Im Mai 2005 hat das Bundesverwaltungsgericht entschieden, dass die Erteilung einer Ausnahmegenehmigung nach § 3 Abs. 2 des Betäubungsmittelgesetzes (BtMG) im öffentlichen Interesse liegen kann, sofern sie der Sicherstellung der notwendigen medizinischen Versorgung der Bevölkerung dient. Diese kann im Einzelfall auch den Einsatz von (nicht verschreibungsfähigen) Betäubungsmitteln zur individuellen therapeutischen Anwendung umfassen. Das für die Erteilung der erforderlichen Ausnahmegenehmigungen nach § 3 Abs. 2 des Betäubungsmittelgesetzes (BtMG) zuständige Bundesinstitut für Arzneimittel und Medizinprodukte (BfArM) bezieht seine Entscheidung über die Erteilung einer Ausnahmegenehmigung unter Berücksichtigung der spezifischen therapeutischen Anwendung immer auf den konkreten jeweiligen Einzelfall.

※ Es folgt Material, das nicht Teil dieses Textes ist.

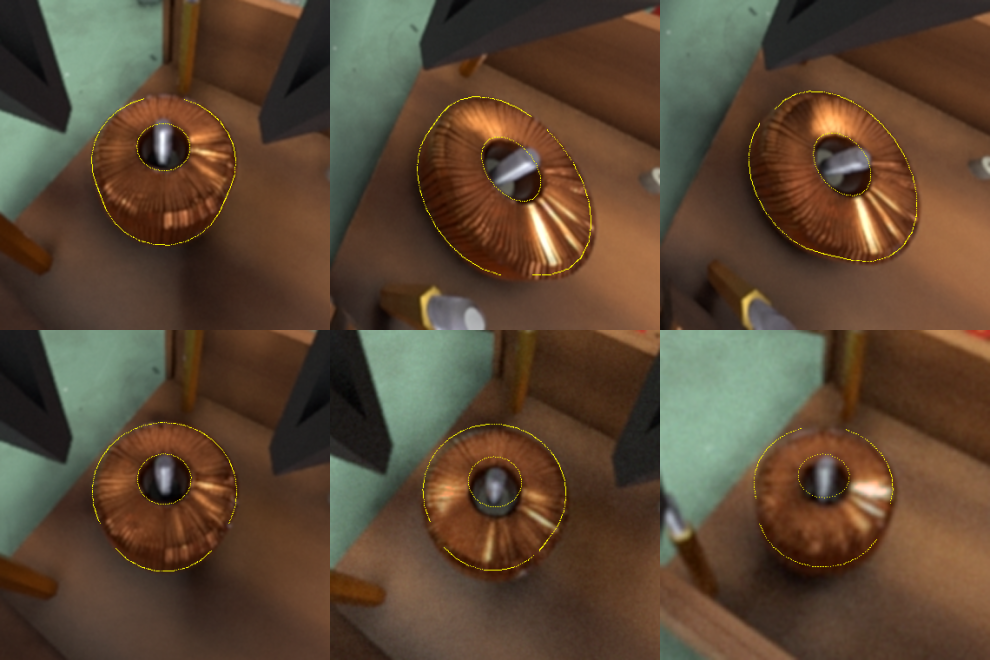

In diesem Monat hat die Bundesopiumstelle beim Bundesinstitut für Arzneimittel und Medizinprodukte erstmals einer an multipler Sklerose erkrankten Patientin erlaubt, Cannabis zur Linderung ihrer Schmerzen einzusetzen. Diese Entscheidung war unter verantwortungsvoller Abwägung aller relevanten Sachverhalte des Einzelfalls im Interesse der individuell notwendigen medizinischen Versorgung der Patientin zu treffen. Dass eine solche Entscheidung getroffen wurde, ist Beleg dafür, dass vom Gesetzgeber durchaus eine "zivilisierte Lösung" gefunden wurde, die einer Kriminalisierung der Betroffenen vorbeugt.

Mit freundlichen Grüßen
Petra Kammer


Antwort des drogenpolitischen Sprechers der FDP Parr
23. August 2007
Cannabiswirkstoff als Medikament: Praxis muss sich ändern

BERLIN. Anlässlich der ersten Erlaubnis der Bundesopiumstelle, dass eine an Multipler Sklerose (MS) leidende Patientin ein Cannabisextrakt aus der Apotheke legal beziehen darf, erklärt der sucht- und drogenpolitische Sprecher der FDP-Bundestagsfraktion Detlef PARR:
Die FDP-Bundestagsfraktion begrüßt diesen Schritt der Bundesopiumstelle. Sie fordert die Bundesregierung auf, endlich lang gemachte Versprechungen umzusetzen. Notwendig ist eine sichere Rechtsgrundlage, um schwerstkranke Menschen, die von Cannabis-Extrakten profitieren, nicht zu kriminalisieren. Nicht nur MS-Kranke dürfen -wie bisher – von Einzellfallentscheidungen profitieren. Ausnahmen müssen auch bei anderen Krankheitsbildern möglich sein.
Schon das Urteil des Bundesverwaltungsgerichtes von 2005 sieht vor, den Gesundheitszustand einzelner zu berücksichtigen. Bisher wurden Einzelanträge grundsätzlich abgelehnt. Diese Praxis muss sich nun ändern.
Anfang 2004 antwortete die damaligen Bundesregierung auf eine Initiative der FDP-Bundestagsfraktion zum Einsatz von Cannabis-Wirkstoffen in Arzneimitteln, dass "entsprechend der Koalitionsvereinbarungen die Bundesregierung seit geraumer Zeit, prüft, ob neben Dronabiol auch natürlicher Cannabisextrakt verschreibungsfähig gemacht werden kann".
Wenn ein wissenschaftlicher Nachweis über die Wirksamkeit des Arzneimittels existiert, muss auch verschrieben werden dürfen. Das enorm teuere Dronabiol wird von den Krankenkassen nicht bezahlt, da es nicht zugelassen ist. Daher sind bisher notleidende Patienten gezwungen, sich natürliches – und somit illegales – Cannabis auf eigene Faust zu besorgen und sich damit straf bar zu machen. 

Visits: 12

Comments are closed.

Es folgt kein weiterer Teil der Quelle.